[Article contenant des spoils]
Je n'étais pas allé le voir en salle, la bande-annonce m'ayant un peu rebuté : l'humour de répétition sur "c'est pour ça" comme seul programme, semblait-il. Eh bien pas du tout, même si cette répétition va en effet s'avérer un point faible du film, trop exploitée, finissant par devenir lourde. Depuis j'ai vu Le daim, enthousiasmant, et Quentin Dupieux m'apparaît comme une figure singulière du cinéma français.
On retrouve certaines constantes, qui contribuent à forger un style :
- le goût pour les décors vieux jeu d'abord, avec ce bureau de commissariat au plafond improbable, encombré de vieux ordinateurs, l'oeuvre de la compagne de Dupieux, créé dans les locaux du Parti Communiste !
- la fantaisie et l'humour noir, avec ce jeune flic à l'oeil flouté qui se fiche une équerre dans l'autre oeil par exemple ;
- un talent réel pour des dialogues jubilatoires ; ainsi de ce jeu entre le commissaire et son suspect qui consiste à se reprendre sur des expressions (en revanche, les miches, Quentin, ce ne sont pas les seins, j'ai vérifié dans le dico, ce sont les fesses) ;
- la mécanique de l'absurde, avec ces récits en flash back où les personnages du commissariat viennent s'incruster.
Plus qu'au Garde à vue de Claude Miller, dont il reprend la situation de départ, le film évoque Buffet froid de Blier, jusque dans le site de la Défense choisi pour implanter le drame. Et il semble bien que Dupieux ait repris le flambeau, depuis que son aîné ne fait plus que des comédies "poussives" (je dirais : depuis Trop belle pour toi).
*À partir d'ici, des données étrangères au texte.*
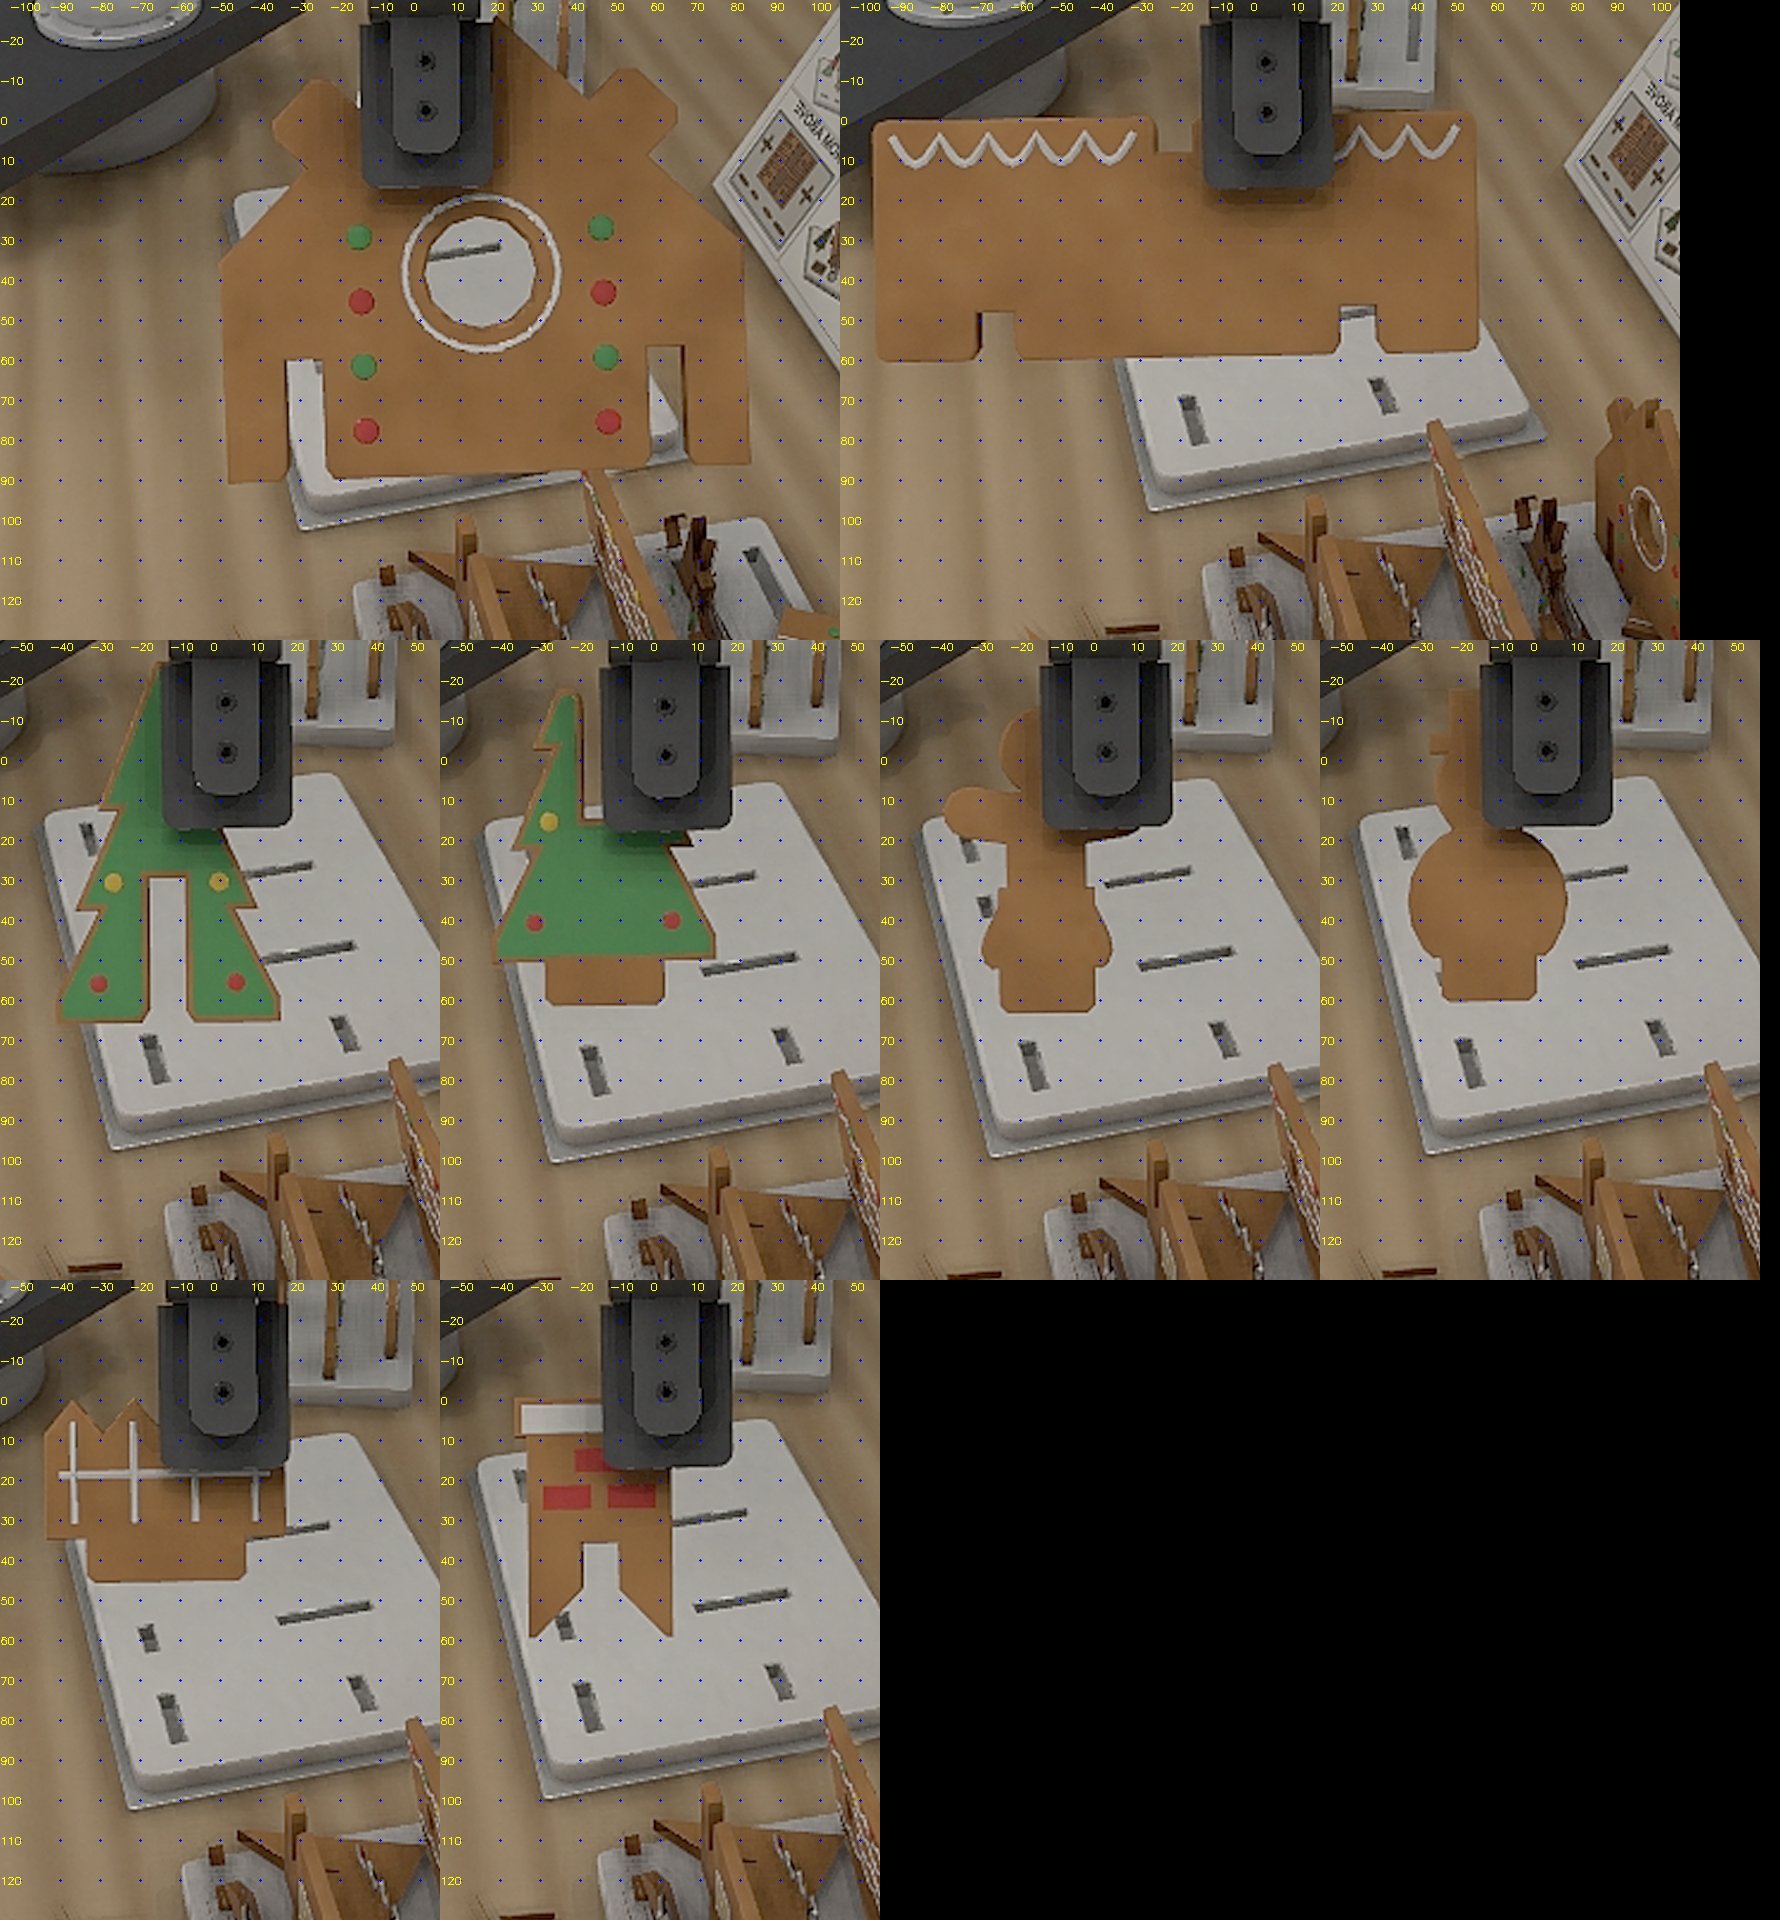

Mais laissons de côté cette filiation pour examiner ce que le film a à offrir. C'est d'abord une performance d'acteurs, et Dupieux l'assume pleinement en transformant le film en pièce de théâtre. Mention spéciale à Grégoire Ludig, qui en fait très peu et est toujours juste. Car, de son côté, Poelvoorde cabotine quand même un max. C'est le problème, commun aussi à des Depardieu, Pierre Richard, Huppert, et de nombreux autres : il ne sait plus faire que du Poelvoorde. Et comme tout le monde se pâme... De fait, il maîtrise son "personnage". Ses mimiques évoquent souvent de Funès, mais aussi Piéplu par moments ai-je trouvé.
Toujours est-il que ça fonctionne superbement. On ne s'ennuie pas, même quand Buron dit qu'il s'ennuie au récit de Fugain (moustache comme Michel F., encore un clin d'oeil vieux jeu). Le récit progresse bien, et Dupieux fait évoluer avec talent la répétition de ses gags (sauf le "c'est pour ça" comme on l'a dit). Cela nous vaut quelques belles idées, comme cette ouverture sur un orchestre dirigé par un chef en slip que poursuit la police. Ou ces deux mensonges en miroir de Buron et Fugain pour gagner le concours de celui qui a eu le plus faim. Ou encore cette équipe de "bras cassés" pris au pied de la lettre, avec un borgne, un estropié, et un commissaire qui fume par un trou dans son corps !
Certains effets marchent moins bien, je pense à Buron sentant le briquet et déclarant "ça sent le cochon fumé" (on le sent trop arriver). Et surtout la fin est un peu en-dessous du huis clos si superbement orchestré. Le coup de "c'était une pièce de théâtre", passe encore, mais la discussion au resto après... Dupieux est toujours sur une ligne de crête, et ce qu'il fait peut facilement basculer dans le lourdingue. Un pari, plutôt sympathique, mais qui n'est pas toujours gagné. Ni franchement "poussif" (le mot est trop fort) ni franchement "génial" (moins que les premiers films de Blier), mais à coup sûr talentueux et inventif.